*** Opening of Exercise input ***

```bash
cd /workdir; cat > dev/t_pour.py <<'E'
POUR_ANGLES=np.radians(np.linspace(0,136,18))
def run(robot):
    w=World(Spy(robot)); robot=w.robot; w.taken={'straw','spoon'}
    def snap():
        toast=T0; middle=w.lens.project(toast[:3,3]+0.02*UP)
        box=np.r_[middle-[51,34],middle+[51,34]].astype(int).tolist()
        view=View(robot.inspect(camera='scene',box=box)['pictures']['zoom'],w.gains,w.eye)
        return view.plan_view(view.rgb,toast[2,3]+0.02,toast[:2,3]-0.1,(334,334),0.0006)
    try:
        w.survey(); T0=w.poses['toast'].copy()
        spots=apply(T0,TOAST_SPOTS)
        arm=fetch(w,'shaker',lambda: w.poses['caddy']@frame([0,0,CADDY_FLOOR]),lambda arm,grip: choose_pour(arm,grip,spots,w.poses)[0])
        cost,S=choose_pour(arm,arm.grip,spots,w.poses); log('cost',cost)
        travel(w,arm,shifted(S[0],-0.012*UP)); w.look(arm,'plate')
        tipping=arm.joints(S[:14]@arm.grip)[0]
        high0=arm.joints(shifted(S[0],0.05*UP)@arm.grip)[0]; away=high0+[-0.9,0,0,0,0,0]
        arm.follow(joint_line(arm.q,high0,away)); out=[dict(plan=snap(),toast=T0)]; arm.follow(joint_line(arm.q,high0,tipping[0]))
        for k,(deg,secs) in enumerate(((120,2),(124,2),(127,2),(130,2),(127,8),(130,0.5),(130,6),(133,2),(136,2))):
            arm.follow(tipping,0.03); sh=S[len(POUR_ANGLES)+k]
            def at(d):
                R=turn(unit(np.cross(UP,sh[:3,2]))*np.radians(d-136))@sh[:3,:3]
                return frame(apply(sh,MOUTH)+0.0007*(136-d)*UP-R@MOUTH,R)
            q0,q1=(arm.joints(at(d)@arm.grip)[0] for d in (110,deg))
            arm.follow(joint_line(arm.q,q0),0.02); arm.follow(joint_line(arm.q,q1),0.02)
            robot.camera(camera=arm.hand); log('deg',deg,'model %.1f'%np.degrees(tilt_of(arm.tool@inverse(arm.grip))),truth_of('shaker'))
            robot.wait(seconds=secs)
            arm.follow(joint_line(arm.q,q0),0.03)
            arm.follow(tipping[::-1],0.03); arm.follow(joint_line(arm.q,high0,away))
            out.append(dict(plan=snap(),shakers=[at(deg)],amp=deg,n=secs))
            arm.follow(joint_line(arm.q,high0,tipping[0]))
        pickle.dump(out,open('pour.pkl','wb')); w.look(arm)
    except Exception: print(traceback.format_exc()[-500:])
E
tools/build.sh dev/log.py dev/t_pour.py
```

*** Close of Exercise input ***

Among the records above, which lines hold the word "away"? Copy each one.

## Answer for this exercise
        high0=arm.joints(shifted(S[0],0.05*UP)@arm.grip)[0]; away=high0+[-0.9,0,0,0,0,0]
        arm.follow(joint_line(arm.q,high0,away)); out=[dict(plan=snap(),toast=T0)]; arm.follow(joint_line(arm.q,high0,tipping[0]))
            arm.follow(tipping[::-1],0.03); arm.follow(joint_line(arm.q,high0,away))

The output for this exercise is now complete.